Dans l’Inde du VIè siècle avant notre ère (c'est le pitch), le jeune Siddharta cherche le moyen d’atteindre la compréhension du Moi, car dans le Moi se trouve a clé du savoir. C’est pourquoi il quitte le village natal en vue de suivre les ascètes samanas (pas manger-pas dormir-pas se laver pour schématiser). Selon lui, seul le mépris total du corps lui permettra de trouver la paix de l’âme et d’accéder au Savoir. Mais les moments où il trouve cette paix sont rares et précaires car le travail sur soi est nécessairement constant. Il décide donc de quitter les samanas.
Il part écouter la parole de Gotama (le Bouddha historique), dont la doctrine est réputée infiniment sage.
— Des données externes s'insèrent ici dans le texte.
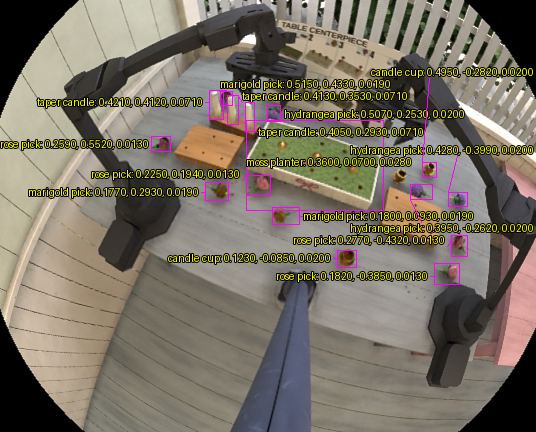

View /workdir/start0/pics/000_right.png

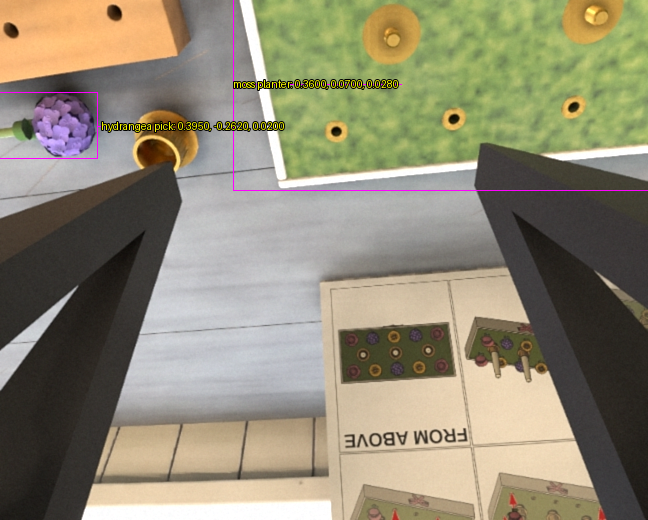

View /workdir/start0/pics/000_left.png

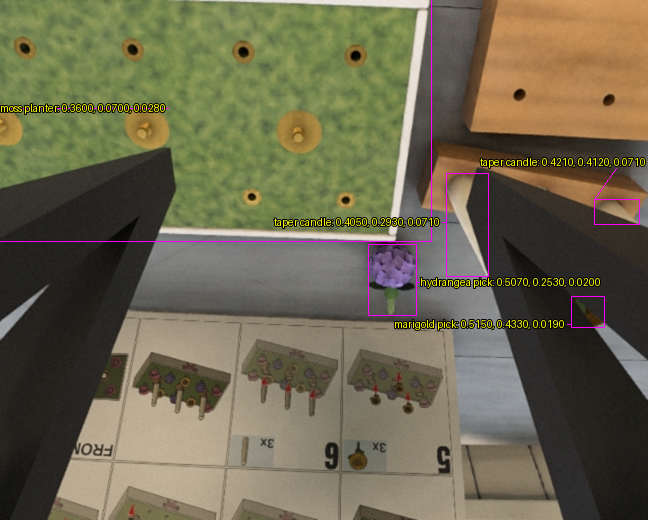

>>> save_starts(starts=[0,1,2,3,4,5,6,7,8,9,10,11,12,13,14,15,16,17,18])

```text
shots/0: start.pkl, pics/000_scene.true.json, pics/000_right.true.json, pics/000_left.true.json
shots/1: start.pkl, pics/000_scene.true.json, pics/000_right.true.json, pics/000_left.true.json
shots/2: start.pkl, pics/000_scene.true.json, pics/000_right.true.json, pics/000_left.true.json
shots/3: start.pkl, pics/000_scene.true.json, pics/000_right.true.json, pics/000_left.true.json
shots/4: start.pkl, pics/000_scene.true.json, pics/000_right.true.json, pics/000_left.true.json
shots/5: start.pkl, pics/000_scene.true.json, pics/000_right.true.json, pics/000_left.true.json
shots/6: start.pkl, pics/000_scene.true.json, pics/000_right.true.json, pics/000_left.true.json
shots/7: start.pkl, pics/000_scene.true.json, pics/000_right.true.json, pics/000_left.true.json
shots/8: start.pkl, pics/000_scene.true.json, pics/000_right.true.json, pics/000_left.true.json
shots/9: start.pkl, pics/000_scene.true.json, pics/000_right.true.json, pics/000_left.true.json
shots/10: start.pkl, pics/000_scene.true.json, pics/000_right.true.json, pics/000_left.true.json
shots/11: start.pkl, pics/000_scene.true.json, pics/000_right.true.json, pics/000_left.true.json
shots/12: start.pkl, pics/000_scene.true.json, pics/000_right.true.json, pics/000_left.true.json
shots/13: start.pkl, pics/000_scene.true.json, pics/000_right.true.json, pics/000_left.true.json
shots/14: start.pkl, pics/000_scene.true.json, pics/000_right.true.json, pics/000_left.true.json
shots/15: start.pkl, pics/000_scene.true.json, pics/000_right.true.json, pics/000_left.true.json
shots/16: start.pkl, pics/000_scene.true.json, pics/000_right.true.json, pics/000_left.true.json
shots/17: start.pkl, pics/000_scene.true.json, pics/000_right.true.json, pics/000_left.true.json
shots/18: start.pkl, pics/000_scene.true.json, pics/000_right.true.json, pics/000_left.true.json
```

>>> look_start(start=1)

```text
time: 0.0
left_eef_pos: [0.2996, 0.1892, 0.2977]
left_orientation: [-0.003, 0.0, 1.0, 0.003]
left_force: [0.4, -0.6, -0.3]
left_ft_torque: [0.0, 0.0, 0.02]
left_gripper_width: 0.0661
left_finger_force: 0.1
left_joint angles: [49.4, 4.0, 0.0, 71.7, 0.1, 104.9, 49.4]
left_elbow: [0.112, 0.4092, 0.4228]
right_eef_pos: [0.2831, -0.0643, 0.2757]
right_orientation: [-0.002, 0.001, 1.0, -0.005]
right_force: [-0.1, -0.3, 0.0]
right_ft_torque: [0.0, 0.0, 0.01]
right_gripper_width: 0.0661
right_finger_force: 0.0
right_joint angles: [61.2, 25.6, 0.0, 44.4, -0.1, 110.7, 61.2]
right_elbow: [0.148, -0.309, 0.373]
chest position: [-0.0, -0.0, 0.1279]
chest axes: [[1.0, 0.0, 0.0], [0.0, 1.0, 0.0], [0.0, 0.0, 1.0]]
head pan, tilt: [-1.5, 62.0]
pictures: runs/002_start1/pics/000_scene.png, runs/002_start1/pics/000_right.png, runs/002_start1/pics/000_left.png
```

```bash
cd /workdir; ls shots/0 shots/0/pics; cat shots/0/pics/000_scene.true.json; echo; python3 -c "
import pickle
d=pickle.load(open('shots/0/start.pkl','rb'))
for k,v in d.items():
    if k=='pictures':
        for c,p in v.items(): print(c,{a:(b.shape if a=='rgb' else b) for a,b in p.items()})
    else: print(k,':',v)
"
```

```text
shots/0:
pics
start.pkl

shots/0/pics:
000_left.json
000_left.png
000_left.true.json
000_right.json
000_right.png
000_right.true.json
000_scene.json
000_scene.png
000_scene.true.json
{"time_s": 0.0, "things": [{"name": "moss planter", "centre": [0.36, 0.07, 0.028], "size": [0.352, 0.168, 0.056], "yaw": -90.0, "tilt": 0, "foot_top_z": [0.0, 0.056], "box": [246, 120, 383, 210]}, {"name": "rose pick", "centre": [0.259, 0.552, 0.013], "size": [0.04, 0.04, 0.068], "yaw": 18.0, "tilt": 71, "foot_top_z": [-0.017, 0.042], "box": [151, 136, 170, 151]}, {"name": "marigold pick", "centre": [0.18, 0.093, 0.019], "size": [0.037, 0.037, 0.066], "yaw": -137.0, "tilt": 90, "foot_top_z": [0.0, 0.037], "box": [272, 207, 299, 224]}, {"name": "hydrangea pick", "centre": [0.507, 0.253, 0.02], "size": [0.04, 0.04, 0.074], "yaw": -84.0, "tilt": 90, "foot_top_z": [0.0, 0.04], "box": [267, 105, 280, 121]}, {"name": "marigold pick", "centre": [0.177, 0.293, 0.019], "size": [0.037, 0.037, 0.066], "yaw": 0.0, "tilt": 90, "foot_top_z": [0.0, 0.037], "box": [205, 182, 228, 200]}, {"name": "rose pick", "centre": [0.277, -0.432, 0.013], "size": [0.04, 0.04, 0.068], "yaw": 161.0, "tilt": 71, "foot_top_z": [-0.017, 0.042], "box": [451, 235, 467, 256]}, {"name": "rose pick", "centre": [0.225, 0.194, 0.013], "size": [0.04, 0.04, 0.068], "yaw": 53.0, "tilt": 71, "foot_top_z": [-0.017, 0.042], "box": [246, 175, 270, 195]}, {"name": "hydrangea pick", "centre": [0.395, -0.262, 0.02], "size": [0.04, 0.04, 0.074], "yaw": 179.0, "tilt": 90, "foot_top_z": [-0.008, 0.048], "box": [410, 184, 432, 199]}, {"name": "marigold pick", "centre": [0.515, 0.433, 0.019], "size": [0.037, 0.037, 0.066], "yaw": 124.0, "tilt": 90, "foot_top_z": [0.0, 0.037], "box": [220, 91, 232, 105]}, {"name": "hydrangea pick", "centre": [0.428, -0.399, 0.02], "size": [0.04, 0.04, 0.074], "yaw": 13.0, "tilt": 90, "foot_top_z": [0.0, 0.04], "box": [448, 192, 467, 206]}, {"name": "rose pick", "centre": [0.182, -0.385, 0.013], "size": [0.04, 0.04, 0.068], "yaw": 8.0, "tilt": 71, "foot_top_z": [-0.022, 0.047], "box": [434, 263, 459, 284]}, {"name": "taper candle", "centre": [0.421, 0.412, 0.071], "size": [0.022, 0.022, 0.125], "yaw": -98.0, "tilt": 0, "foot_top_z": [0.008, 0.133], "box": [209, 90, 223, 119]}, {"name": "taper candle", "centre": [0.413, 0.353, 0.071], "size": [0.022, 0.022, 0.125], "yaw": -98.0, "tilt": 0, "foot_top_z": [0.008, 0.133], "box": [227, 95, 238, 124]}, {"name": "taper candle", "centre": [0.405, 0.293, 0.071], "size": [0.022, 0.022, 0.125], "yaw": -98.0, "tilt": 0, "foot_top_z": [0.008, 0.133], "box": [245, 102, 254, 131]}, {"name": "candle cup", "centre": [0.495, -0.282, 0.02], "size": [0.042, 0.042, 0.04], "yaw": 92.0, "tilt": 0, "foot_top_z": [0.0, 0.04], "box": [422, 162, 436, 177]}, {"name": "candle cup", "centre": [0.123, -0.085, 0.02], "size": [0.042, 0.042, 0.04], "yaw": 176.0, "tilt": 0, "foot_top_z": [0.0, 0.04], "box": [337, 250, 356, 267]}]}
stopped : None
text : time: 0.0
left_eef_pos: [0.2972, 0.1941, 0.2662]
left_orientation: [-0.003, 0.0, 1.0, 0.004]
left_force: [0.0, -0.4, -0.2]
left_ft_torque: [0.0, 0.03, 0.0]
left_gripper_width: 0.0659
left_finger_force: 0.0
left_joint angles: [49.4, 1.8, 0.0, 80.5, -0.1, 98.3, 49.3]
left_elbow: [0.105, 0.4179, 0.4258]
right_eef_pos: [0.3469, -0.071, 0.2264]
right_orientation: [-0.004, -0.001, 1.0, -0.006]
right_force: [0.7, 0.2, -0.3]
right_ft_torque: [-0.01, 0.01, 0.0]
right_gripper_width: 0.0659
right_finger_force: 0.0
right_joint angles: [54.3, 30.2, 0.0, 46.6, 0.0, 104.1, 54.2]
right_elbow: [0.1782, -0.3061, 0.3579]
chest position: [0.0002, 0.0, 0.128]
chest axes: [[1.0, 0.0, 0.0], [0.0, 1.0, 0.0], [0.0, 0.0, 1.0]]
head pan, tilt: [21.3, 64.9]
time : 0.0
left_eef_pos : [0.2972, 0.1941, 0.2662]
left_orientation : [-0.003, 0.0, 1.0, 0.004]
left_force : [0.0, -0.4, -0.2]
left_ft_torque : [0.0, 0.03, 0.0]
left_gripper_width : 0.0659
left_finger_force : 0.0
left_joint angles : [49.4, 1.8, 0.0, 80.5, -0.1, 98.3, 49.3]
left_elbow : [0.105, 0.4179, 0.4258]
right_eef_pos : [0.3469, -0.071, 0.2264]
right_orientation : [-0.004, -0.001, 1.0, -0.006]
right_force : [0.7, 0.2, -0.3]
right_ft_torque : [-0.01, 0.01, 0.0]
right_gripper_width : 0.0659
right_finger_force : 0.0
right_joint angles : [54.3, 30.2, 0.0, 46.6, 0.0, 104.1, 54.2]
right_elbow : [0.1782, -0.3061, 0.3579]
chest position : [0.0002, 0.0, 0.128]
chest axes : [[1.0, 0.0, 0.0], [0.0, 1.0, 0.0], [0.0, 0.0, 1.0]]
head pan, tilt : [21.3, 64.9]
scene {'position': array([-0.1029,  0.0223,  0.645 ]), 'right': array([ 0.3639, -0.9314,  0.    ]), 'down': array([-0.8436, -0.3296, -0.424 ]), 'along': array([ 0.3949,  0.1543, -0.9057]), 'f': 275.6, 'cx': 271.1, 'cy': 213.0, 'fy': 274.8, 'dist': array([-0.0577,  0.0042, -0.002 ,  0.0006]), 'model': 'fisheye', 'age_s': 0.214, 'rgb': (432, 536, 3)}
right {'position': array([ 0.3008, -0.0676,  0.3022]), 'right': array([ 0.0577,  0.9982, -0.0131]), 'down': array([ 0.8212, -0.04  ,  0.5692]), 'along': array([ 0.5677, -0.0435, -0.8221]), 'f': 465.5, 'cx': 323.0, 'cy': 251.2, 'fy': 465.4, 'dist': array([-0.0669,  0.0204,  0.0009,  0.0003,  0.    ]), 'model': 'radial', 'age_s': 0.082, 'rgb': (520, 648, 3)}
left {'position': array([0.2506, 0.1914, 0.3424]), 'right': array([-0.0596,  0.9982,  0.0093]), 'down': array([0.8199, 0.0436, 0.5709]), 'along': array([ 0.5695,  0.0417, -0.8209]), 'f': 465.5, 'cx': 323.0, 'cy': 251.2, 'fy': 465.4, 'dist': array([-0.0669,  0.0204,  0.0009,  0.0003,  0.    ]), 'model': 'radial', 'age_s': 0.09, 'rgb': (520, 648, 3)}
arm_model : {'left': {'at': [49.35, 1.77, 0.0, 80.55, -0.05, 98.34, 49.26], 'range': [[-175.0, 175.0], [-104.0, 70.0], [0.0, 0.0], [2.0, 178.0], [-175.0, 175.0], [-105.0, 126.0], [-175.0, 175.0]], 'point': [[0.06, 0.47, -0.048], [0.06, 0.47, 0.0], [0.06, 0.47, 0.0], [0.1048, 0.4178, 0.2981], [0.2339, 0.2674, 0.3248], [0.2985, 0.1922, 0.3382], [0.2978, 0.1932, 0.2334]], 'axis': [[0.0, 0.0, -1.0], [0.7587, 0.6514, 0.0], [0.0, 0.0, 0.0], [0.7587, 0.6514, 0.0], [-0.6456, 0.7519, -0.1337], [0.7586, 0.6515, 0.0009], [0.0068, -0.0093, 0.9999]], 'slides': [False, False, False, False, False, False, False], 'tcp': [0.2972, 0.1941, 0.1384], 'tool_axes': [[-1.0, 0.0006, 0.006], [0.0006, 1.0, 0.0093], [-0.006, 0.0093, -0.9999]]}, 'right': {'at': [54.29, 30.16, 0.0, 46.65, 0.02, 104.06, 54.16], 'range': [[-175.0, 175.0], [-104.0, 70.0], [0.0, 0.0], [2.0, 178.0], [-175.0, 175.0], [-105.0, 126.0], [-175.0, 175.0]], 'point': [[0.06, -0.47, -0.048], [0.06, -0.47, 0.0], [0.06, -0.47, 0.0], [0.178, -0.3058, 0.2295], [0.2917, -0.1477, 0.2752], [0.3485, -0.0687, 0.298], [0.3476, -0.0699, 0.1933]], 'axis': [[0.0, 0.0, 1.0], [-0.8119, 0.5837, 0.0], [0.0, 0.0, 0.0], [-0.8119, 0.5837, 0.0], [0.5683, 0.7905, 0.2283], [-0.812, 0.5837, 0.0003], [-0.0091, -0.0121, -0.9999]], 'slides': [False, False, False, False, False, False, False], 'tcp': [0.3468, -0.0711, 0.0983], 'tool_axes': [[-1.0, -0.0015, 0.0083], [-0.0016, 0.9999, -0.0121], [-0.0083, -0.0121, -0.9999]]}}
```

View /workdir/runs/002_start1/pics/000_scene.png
Seulement, il comprend que seul lui-même peut accéder à son propre moi ; une doctrine aussi bonne soit-elle ne saurait mener à l’affranchissement de la pensée nécessaire à l’écoute du moi. Il se sépare de Gotama.
Ses pas le mènent vers la ville corruptrice. Il y commence une nouvelle vie dans les bras de la belle Kamala qui l’initie fort patiemment aux quarante jeux d’amour. Parallèlement il s’associe à un gros capitaliste qui lui apprend tout sur le commerce et l’argent. Il finit par se lasser.
C’est au bord d’un fleuve, en compagnie d’un passeur, devenu passeur lui-même qu’a lieu l’Illumination.
Le résultat de la réflexion de Siddhârta découle du fait que la sagesse ne peut être léguée de maître à disciple. Elle doit se révéler en soi-même.
Hmmmm que j’aime cette notion là où l’enseignement est une forme d’endoctrinement. L’instruction spirituelle vient du naturel et non pas de préceptes humains à tendance "religieuse", "règlementaire" ou "mathématique". Nous portons donc chacun notre propre vérité, et l’important est bien d’accéder à une forme de plénitude, de sagesse loin du matérialisme contemporain. Enfin, je crois ;-)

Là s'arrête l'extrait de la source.